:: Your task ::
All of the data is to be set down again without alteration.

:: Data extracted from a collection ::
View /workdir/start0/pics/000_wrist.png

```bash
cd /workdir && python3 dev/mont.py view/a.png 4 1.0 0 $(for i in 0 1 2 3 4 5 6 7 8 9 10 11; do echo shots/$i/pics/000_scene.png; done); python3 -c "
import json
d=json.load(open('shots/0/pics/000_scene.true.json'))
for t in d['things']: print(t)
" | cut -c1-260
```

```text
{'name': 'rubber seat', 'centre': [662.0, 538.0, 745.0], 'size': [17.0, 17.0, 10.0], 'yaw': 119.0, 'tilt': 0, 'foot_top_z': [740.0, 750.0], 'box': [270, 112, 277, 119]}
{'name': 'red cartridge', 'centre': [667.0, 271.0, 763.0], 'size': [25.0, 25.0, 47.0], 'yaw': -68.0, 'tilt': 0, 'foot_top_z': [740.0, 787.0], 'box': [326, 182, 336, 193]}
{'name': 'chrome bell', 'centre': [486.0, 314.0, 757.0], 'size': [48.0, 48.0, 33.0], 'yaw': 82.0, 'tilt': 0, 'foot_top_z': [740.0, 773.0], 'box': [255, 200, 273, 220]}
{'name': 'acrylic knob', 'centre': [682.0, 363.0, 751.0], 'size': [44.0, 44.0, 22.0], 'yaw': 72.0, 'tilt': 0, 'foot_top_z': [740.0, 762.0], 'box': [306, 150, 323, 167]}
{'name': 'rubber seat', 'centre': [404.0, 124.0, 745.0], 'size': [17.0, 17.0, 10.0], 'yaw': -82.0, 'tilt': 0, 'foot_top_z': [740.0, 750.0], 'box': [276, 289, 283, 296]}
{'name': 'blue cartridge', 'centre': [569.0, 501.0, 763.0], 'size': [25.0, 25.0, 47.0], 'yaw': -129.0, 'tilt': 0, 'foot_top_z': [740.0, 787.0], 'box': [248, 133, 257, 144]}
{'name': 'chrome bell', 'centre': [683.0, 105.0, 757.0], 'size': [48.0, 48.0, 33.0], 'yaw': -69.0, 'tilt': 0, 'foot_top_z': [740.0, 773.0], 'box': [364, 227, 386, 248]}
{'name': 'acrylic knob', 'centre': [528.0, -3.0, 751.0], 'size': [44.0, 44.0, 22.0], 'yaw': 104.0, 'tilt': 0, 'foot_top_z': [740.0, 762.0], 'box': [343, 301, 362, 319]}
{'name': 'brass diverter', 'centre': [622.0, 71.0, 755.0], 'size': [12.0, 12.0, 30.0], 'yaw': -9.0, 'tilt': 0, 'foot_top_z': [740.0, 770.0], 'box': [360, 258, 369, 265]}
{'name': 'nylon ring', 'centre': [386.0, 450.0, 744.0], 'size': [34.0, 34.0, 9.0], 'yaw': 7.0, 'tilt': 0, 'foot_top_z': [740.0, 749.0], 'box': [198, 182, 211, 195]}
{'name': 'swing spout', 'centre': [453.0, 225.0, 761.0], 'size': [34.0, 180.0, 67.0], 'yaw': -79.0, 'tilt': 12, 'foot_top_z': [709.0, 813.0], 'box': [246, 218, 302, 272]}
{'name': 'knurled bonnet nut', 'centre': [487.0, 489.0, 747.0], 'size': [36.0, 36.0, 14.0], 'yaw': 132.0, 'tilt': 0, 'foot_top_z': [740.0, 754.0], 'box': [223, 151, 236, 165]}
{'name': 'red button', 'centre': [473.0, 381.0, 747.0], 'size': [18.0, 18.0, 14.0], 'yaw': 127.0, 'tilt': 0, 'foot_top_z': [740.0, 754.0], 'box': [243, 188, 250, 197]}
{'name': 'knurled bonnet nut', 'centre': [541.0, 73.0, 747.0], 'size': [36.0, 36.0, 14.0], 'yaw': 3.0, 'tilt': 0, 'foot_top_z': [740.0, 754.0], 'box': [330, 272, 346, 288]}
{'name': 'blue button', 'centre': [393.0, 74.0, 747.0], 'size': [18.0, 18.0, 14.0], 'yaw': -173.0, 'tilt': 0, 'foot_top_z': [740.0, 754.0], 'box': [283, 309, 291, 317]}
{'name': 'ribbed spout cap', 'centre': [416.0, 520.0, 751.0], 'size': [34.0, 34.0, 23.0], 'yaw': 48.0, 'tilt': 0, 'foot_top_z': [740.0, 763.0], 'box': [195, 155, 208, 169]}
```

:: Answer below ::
View /workdir/start0/pics/000_wrist.png

```bash
cd /workdir && python3 dev/mont.py view/a.png 4 1.0 0 $(for i in 0 1 2 3 4 5 6 7 8 9 10 11; do echo shots/$i/pics/000_scene.png; done); python3 -c "
import json
d=json.load(open('shots/0/pics/000_scene.true.json'))
for t in d['things']: print(t)
" | cut -c1-260
```

```text
{'name': 'rubber seat', 'centre': [662.0, 538.0, 745.0], 'size': [17.0, 17.0, 10.0], 'yaw': 119.0, 'tilt': 0, 'foot_top_z': [740.0, 750.0], 'box': [270, 112, 277, 119]}
{'name': 'red cartridge', 'centre': [667.0, 271.0, 763.0], 'size': [25.0, 25.0, 47.0], 'yaw': -68.0, 'tilt': 0, 'foot_top_z': [740.0, 787.0], 'box': [326, 182, 336, 193]}
{'name': 'chrome bell', 'centre': [486.0, 314.0, 757.0], 'size': [48.0, 48.0, 33.0], 'yaw': 82.0, 'tilt': 0, 'foot_top_z': [740.0, 773.0], 'box': [255, 200, 273, 220]}
{'name': 'acrylic knob', 'centre': [682.0, 363.0, 751.0], 'size': [44.0, 44.0, 22.0], 'yaw': 72.0, 'tilt': 0, 'foot_top_z': [740.0, 762.0], 'box': [306, 150, 323, 167]}
{'name': 'rubber seat', 'centre': [404.0, 124.0, 745.0], 'size': [17.0, 17.0, 10.0], 'yaw': -82.0, 'tilt': 0, 'foot_top_z': [740.0, 750.0], 'box': [276, 289, 283, 296]}
{'name': 'blue cartridge', 'centre': [569.0, 501.0, 763.0], 'size': [25.0, 25.0, 47.0], 'yaw': -129.0, 'tilt': 0, 'foot_top_z': [740.0, 787.0], 'box': [248, 133, 257, 144]}
{'name': 'chrome bell', 'centre': [683.0, 105.0, 757.0], 'size': [48.0, 48.0, 33.0], 'yaw': -69.0, 'tilt': 0, 'foot_top_z': [740.0, 773.0], 'box': [364, 227, 386, 248]}
{'name': 'acrylic knob', 'centre': [528.0, -3.0, 751.0], 'size': [44.0, 44.0, 22.0], 'yaw': 104.0, 'tilt': 0, 'foot_top_z': [740.0, 762.0], 'box': [343, 301, 362, 319]}
{'name': 'brass diverter', 'centre': [622.0, 71.0, 755.0], 'size': [12.0, 12.0, 30.0], 'yaw': -9.0, 'tilt': 0, 'foot_top_z': [740.0, 770.0], 'box': [360, 258, 369, 265]}
{'name': 'nylon ring', 'centre': [386.0, 450.0, 744.0], 'size': [34.0, 34.0, 9.0], 'yaw': 7.0, 'tilt': 0, 'foot_top_z': [740.0, 749.0], 'box': [198, 182, 211, 195]}
{'name': 'swing spout', 'centre': [453.0, 225.0, 761.0], 'size': [34.0, 180.0, 67.0], 'yaw': -79.0, 'tilt': 12, 'foot_top_z': [709.0, 813.0], 'box': [246, 218, 302, 272]}
{'name': 'knurled bonnet nut', 'centre': [487.0, 489.0, 747.0], 'size': [36.0, 36.0, 14.0], 'yaw': 132.0, 'tilt': 0, 'foot_top_z': [740.0, 754.0], 'box': [223, 151, 236, 165]}
{'name': 'red button', 'centre': [473.0, 381.0, 747.0], 'size': [18.0, 18.0, 14.0], 'yaw': 127.0, 'tilt': 0, 'foot_top_z': [740.0, 754.0], 'box': [243, 188, 250, 197]}
{'name': 'knurled bonnet nut', 'centre': [541.0, 73.0, 747.0], 'size': [36.0, 36.0, 14.0], 'yaw': 3.0, 'tilt': 0, 'foot_top_z': [740.0, 754.0], 'box': [330, 272, 346, 288]}
{'name': 'blue button', 'centre': [393.0, 74.0, 747.0], 'size': [18.0, 18.0, 14.0], 'yaw': -173.0, 'tilt': 0, 'foot_top_z': [740.0, 754.0], 'box': [283, 309, 291, 317]}
{'name': 'ribbed spout cap', 'centre': [416.0, 520.0, 751.0], 'size': [34.0, 34.0, 23.0], 'yaw': 48.0, 'tilt': 0, 'foot_top_z': [740.0, 763.0], 'box': [195, 155, 208, 169]}
```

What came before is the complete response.